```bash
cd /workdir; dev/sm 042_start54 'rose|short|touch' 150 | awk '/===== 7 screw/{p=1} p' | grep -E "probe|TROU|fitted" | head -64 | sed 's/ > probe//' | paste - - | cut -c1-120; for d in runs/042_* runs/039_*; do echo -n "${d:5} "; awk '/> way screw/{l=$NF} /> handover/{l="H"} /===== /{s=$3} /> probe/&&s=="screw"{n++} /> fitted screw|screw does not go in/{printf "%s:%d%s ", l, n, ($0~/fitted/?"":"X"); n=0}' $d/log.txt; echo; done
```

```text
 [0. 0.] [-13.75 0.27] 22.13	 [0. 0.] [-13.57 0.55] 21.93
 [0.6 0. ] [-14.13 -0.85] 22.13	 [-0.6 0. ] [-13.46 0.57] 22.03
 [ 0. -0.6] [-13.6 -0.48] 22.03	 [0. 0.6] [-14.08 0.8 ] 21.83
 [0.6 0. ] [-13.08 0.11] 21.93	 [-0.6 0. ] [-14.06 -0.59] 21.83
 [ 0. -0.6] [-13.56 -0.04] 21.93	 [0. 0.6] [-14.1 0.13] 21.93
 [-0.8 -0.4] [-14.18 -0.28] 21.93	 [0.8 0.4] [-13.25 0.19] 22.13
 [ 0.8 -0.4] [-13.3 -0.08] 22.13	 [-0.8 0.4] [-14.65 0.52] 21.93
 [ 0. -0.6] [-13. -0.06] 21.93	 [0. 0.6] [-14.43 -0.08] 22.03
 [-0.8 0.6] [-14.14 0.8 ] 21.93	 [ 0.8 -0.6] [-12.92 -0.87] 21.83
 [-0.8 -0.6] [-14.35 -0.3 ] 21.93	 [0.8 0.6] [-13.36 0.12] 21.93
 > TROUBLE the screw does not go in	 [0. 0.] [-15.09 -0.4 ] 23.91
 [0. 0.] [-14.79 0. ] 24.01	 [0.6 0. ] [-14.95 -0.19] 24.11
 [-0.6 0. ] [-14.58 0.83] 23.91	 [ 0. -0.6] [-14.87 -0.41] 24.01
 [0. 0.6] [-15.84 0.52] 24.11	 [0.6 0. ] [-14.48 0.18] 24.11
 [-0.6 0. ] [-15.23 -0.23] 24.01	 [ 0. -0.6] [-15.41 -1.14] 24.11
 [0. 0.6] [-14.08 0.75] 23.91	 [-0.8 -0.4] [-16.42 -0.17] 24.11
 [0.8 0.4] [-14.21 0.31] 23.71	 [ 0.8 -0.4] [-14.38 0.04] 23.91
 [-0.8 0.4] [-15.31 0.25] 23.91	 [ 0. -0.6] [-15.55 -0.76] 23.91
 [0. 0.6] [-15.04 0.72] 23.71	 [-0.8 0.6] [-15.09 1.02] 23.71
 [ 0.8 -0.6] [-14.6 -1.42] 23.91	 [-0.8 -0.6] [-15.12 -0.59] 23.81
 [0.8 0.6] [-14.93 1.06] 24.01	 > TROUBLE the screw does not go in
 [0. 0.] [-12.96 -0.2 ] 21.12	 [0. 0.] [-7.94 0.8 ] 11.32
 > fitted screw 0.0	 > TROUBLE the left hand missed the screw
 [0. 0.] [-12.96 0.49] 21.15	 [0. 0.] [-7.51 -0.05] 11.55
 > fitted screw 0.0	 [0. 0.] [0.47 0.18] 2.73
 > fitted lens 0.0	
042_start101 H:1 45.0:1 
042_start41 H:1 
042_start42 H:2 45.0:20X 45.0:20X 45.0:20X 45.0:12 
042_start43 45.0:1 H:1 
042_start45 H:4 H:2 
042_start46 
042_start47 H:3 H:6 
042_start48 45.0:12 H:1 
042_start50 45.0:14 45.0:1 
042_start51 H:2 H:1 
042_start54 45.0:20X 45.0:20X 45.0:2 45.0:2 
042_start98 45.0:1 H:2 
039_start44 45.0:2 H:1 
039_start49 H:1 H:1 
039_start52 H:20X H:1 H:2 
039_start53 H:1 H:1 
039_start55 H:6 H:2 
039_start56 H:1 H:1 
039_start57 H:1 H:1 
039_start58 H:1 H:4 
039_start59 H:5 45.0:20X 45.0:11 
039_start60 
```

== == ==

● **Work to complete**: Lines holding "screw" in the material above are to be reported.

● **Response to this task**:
cd /workdir; dev/sm 042_start54 'rose|short|touch' 150 | awk '/===== 7 screw/{p=1} p' | grep -E "probe|TROU|fitted" | head -64 | sed 's/ > probe//' | paste - - | cut -c1-120; for d in runs/042_* runs/039_*; do echo -n "${d:5} "; awk '/> way screw/{l=$NF} /> handover/{l="H"} /===== /{s=$3} /> probe/&&s=="screw"{n++} /> fitted screw|screw does not go in/{printf "%s:%d%s ", l, n, ($0~/fitted/?"":"X"); n=0}' $d/log.txt; echo; done
 > TROUBLE the screw does not go in	 [0. 0.] [-15.09 -0.4 ] 23.91
 [0.8 0.6] [-14.93 1.06] 24.01	 > TROUBLE the screw does not go in
 > fitted screw 0.0	 > TROUBLE the left hand missed the screw
 > fitted screw 0.0	 [0. 0.] [0.47 0.18] 2.73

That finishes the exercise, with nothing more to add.